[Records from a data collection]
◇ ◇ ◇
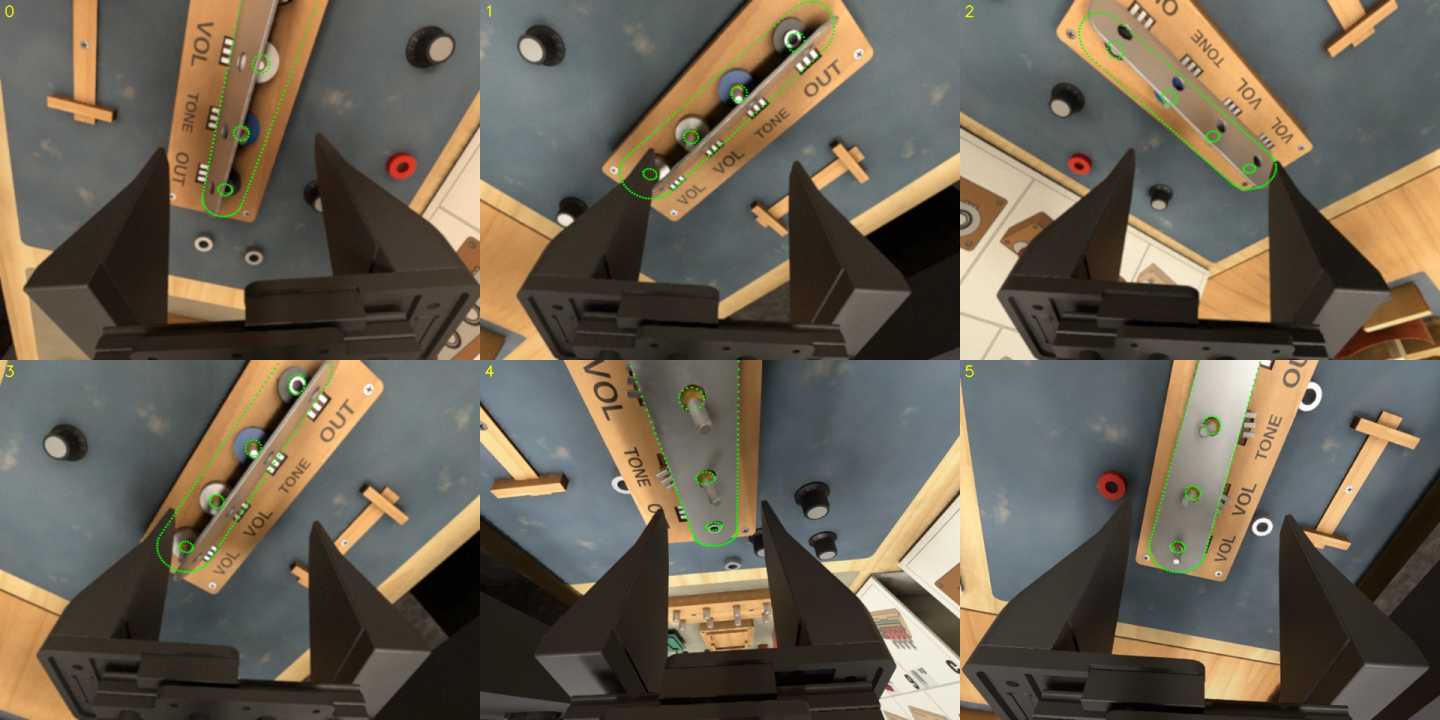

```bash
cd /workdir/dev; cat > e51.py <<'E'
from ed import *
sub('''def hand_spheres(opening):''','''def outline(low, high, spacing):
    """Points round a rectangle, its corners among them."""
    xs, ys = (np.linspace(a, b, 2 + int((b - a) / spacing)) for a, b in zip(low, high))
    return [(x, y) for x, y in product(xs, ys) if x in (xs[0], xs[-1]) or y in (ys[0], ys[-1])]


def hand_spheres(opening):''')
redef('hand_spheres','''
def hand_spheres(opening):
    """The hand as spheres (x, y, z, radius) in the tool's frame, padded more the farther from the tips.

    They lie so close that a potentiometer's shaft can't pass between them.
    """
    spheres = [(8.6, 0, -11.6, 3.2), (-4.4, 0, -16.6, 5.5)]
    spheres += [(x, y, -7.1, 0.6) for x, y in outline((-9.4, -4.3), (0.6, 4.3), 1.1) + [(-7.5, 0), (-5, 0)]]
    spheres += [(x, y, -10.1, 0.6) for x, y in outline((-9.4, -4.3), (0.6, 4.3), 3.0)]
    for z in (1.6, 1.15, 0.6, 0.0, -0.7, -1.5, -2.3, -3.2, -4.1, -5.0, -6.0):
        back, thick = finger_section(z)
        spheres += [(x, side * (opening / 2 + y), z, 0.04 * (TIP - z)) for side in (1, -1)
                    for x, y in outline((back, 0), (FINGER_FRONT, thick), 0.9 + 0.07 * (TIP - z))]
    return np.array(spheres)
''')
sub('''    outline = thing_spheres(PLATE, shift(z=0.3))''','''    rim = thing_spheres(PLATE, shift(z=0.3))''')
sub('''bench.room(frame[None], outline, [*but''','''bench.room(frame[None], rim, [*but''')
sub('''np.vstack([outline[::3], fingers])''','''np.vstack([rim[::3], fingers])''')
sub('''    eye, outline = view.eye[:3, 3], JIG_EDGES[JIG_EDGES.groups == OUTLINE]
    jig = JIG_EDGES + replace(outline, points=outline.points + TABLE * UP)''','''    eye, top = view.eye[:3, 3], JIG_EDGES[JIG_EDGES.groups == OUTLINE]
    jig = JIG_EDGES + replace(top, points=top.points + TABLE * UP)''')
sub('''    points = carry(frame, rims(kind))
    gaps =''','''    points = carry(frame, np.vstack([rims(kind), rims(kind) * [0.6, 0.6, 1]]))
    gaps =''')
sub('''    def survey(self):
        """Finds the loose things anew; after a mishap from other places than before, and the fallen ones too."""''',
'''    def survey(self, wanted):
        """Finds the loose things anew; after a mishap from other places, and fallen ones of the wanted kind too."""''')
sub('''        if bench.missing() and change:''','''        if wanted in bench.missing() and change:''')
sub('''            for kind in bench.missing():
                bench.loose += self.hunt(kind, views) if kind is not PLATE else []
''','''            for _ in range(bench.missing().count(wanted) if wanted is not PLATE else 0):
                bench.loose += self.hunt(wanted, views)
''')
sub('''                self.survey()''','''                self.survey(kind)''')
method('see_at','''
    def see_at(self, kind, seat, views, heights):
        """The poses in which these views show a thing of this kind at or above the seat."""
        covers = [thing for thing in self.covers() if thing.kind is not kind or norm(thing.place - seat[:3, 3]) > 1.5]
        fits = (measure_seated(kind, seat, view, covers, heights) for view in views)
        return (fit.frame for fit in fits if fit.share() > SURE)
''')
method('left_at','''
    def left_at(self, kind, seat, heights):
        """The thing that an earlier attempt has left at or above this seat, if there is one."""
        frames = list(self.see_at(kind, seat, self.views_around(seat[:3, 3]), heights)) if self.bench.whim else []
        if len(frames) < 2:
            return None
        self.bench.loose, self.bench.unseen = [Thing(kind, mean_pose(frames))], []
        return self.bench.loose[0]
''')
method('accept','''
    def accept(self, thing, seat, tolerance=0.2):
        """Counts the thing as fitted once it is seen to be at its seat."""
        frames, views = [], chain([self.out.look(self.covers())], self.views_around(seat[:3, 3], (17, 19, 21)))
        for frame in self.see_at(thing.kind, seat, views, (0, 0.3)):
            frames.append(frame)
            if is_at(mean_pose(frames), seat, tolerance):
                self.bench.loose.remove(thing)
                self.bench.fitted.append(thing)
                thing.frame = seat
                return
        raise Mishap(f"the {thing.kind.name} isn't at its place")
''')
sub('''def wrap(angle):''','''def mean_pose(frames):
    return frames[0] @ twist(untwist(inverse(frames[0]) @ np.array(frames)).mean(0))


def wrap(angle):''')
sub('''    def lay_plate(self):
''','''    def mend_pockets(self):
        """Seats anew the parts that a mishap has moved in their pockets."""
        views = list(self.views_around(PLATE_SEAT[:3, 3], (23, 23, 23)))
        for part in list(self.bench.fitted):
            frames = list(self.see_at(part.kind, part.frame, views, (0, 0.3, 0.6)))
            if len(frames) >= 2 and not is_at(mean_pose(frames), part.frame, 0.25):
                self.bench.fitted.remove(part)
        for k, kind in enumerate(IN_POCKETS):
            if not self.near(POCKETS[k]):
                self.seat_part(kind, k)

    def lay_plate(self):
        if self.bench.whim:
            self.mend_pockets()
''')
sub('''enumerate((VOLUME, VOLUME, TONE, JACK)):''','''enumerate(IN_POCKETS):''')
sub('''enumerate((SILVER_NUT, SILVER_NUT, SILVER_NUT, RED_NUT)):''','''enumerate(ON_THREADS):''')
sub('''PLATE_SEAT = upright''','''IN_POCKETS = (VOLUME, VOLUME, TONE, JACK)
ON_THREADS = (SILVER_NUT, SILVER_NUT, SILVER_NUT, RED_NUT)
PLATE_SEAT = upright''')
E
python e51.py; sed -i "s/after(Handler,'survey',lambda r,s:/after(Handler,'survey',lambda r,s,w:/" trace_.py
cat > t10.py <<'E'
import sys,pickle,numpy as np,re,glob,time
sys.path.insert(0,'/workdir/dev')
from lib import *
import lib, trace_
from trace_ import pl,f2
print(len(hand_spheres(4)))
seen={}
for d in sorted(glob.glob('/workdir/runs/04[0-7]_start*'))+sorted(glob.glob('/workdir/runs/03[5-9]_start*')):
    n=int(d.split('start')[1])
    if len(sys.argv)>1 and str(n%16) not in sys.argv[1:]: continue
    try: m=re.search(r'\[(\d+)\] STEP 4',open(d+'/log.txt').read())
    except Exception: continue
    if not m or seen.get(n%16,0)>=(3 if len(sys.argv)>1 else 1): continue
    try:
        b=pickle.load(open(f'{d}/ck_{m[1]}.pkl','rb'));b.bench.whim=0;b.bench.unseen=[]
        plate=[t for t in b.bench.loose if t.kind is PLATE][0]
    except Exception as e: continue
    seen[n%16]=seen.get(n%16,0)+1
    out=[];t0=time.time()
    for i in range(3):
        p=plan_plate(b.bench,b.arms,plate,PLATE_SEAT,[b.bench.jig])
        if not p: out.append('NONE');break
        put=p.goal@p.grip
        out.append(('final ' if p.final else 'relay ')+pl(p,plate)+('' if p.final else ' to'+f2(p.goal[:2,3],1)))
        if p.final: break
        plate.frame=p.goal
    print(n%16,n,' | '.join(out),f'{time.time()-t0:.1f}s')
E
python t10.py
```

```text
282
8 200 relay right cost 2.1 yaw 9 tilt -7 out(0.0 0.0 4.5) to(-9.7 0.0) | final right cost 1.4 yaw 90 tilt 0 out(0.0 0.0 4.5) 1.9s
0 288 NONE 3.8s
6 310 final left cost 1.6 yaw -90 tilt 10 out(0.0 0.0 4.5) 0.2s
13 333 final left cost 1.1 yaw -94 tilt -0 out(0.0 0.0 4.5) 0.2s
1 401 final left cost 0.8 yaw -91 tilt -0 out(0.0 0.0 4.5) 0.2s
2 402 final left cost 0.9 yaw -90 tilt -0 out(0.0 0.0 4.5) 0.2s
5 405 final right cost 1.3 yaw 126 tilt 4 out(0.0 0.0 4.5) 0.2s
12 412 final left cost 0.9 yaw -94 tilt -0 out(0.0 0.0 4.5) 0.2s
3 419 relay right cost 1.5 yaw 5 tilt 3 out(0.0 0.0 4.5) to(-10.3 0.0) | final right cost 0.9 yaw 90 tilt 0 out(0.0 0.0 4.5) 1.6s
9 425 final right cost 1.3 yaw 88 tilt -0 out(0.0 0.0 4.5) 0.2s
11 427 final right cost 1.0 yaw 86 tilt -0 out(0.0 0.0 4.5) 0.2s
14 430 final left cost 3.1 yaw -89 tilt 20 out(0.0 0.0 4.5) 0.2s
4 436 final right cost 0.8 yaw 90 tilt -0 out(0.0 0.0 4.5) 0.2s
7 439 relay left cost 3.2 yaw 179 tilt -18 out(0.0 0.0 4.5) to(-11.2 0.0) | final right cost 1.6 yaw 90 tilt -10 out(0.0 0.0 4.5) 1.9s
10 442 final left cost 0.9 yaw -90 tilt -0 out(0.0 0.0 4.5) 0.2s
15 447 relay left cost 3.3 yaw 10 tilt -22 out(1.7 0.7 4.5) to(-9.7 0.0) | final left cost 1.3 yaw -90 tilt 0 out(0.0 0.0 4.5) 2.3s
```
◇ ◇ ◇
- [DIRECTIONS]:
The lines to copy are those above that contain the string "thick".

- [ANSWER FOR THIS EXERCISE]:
        back, thick = finger_section(z)
                    for x, y in outline((back, 0), (FINGER_FRONT, thick), 0.9 + 0.07 * (TIP - z))]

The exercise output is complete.